João Capiberibe*
Fui prefeito de Macapá (1989-1992) e governador do Amapá por dois mandatos (1995-2002). No período em que governei o estado, tive profundas divergências com o Legislativo e o Judiciário, sempre por questões orçamentárias. Essas divergências chegaram a provocar a manifestação corporativa de 23 dos 27 presidentes de Tribunais de Justiça do país que, reunidos em um congresso em São Luís do Maranhão (em 2001), assinaram uma nota me declarando “inimigo público” do Judiciário.

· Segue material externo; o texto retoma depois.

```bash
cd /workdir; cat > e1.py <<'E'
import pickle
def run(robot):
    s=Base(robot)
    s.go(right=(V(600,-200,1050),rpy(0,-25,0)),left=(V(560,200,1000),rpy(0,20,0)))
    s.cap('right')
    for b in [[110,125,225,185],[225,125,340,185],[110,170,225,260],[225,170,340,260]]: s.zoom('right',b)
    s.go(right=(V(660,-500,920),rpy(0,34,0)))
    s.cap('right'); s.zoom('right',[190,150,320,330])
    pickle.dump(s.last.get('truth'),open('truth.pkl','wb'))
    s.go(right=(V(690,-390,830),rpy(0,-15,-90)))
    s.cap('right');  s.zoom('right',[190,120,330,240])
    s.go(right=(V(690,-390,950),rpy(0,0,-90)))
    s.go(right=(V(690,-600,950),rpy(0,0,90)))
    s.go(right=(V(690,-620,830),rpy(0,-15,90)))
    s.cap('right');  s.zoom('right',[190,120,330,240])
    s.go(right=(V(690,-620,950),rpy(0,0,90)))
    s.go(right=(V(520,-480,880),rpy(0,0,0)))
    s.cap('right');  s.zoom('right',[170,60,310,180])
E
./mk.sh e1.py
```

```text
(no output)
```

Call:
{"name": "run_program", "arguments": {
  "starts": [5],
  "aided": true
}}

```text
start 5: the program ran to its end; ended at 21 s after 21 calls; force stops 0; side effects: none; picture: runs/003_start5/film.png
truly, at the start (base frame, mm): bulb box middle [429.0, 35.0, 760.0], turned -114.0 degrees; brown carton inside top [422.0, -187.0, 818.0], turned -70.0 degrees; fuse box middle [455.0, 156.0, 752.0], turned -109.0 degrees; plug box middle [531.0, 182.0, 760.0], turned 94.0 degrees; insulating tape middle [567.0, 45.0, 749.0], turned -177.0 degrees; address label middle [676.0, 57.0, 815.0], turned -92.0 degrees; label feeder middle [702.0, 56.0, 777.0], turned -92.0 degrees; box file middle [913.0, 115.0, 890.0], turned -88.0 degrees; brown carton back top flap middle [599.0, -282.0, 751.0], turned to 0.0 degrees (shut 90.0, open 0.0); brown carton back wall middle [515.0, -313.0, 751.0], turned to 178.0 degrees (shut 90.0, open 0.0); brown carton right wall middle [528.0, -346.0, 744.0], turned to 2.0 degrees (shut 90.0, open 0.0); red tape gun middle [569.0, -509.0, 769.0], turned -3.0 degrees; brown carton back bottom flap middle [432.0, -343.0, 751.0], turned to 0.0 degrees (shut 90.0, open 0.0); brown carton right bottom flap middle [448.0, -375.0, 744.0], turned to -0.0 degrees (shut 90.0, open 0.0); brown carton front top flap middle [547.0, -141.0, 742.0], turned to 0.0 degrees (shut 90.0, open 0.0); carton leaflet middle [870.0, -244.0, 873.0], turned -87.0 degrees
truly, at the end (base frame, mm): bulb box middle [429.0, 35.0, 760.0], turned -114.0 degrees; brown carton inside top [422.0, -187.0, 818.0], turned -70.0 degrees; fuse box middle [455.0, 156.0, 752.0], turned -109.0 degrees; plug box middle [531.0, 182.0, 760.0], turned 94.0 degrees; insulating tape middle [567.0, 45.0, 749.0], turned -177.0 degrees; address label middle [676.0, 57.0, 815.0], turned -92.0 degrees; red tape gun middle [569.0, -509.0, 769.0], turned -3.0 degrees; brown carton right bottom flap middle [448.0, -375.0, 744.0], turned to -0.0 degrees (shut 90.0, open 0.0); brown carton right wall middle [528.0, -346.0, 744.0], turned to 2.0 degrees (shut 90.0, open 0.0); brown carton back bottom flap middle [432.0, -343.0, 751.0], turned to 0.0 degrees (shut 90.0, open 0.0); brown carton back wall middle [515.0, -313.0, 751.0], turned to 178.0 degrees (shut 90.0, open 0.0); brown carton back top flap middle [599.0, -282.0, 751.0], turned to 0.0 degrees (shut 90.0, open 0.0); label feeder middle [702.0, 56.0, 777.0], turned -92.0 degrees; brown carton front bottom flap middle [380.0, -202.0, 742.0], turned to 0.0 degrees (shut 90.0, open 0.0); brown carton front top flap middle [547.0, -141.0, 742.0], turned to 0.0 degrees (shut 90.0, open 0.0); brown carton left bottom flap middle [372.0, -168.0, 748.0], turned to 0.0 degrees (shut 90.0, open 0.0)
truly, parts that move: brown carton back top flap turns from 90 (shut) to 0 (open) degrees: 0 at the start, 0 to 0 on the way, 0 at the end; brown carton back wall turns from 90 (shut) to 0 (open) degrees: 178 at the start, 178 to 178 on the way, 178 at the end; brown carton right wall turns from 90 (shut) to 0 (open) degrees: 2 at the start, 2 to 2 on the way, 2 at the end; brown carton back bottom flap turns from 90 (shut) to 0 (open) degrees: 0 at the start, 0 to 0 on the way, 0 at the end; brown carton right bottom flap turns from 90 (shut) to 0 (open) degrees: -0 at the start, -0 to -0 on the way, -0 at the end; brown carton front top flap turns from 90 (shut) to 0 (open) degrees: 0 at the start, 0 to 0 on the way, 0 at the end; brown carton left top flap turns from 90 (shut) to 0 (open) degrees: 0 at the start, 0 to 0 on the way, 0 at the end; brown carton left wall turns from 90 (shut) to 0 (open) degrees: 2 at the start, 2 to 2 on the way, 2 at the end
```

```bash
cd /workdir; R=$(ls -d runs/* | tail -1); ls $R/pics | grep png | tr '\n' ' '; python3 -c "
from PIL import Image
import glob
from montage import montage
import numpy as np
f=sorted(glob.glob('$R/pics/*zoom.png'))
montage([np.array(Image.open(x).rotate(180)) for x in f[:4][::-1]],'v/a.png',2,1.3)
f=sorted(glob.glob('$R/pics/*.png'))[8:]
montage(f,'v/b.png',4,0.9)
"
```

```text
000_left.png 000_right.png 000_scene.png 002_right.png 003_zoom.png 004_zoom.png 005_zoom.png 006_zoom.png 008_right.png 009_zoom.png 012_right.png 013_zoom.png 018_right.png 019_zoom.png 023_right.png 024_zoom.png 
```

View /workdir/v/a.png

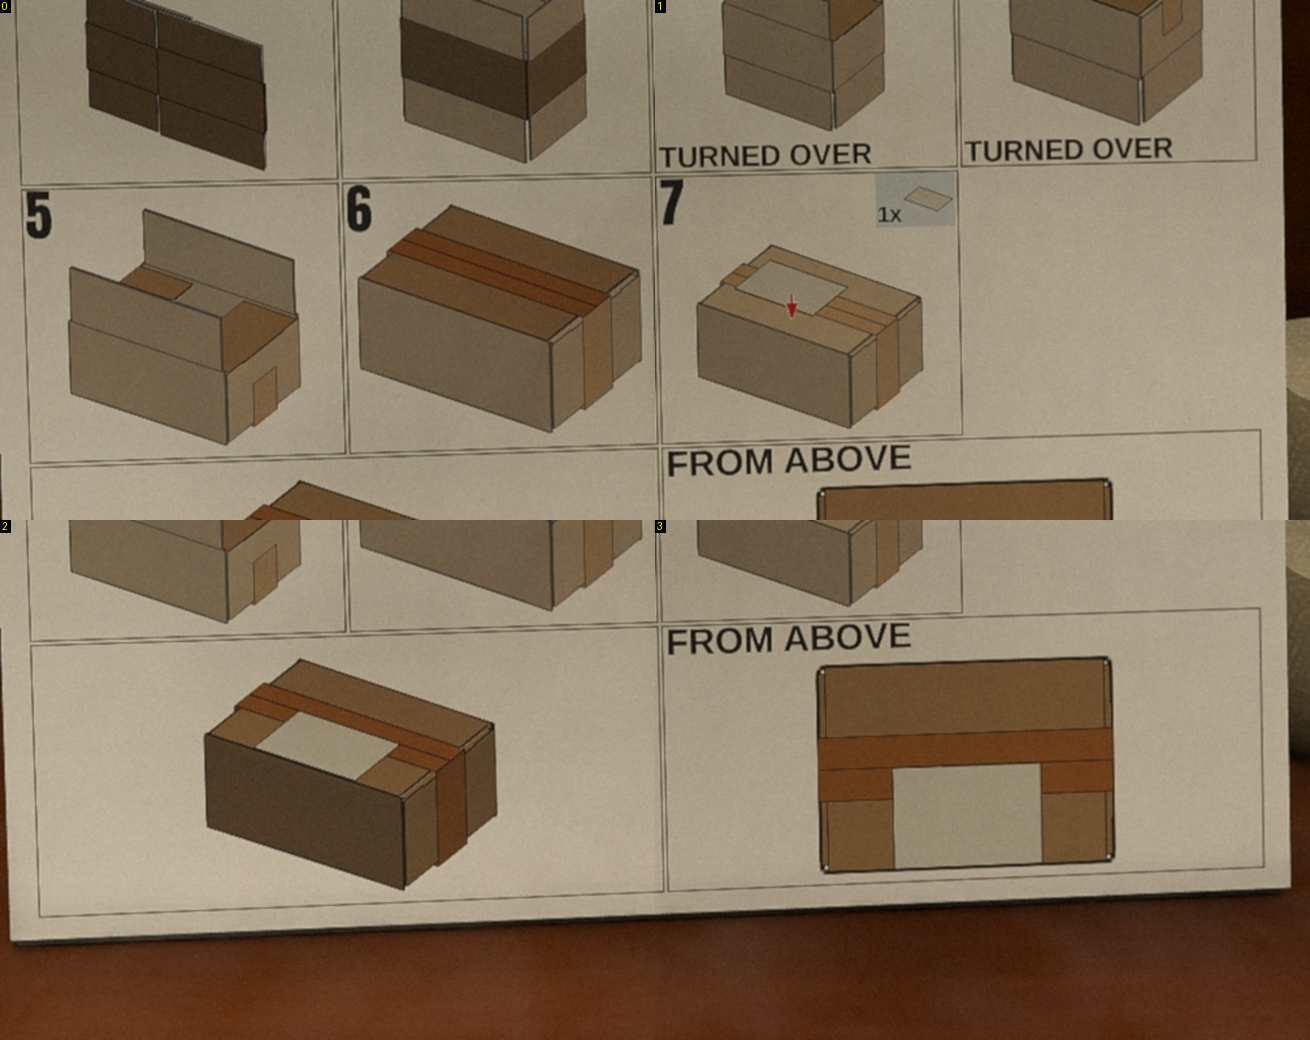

Mesmo tendo uma relação distante e, em alguns momentos, pouco amistosa com o Tribunal de Justiça do Amapá, nunca fui condenado, nem mesmo respondi a processo por improbidade administrativa ou criminal. Tampouco carrego qualquer pendência nos burocráticos Tribunais de Contas, do Estado ou da União.
Nas oportunidades em que a sociedade me confiou gerir seu dinheiro, eu o fiz com zelo e transparência. Por que então me custa tanto assumir um mandato de senador da República, conquistado democraticamente em 2010 em sufrágio universal?
Alguém pode se perguntar: mas se ele nunca foi condenado, por que então o TSE o enquadrou na Lei Ficha Limpa e lhe cassou o registro de candidato no dia 30 de setembro de 2010, a 48 horas da eleição?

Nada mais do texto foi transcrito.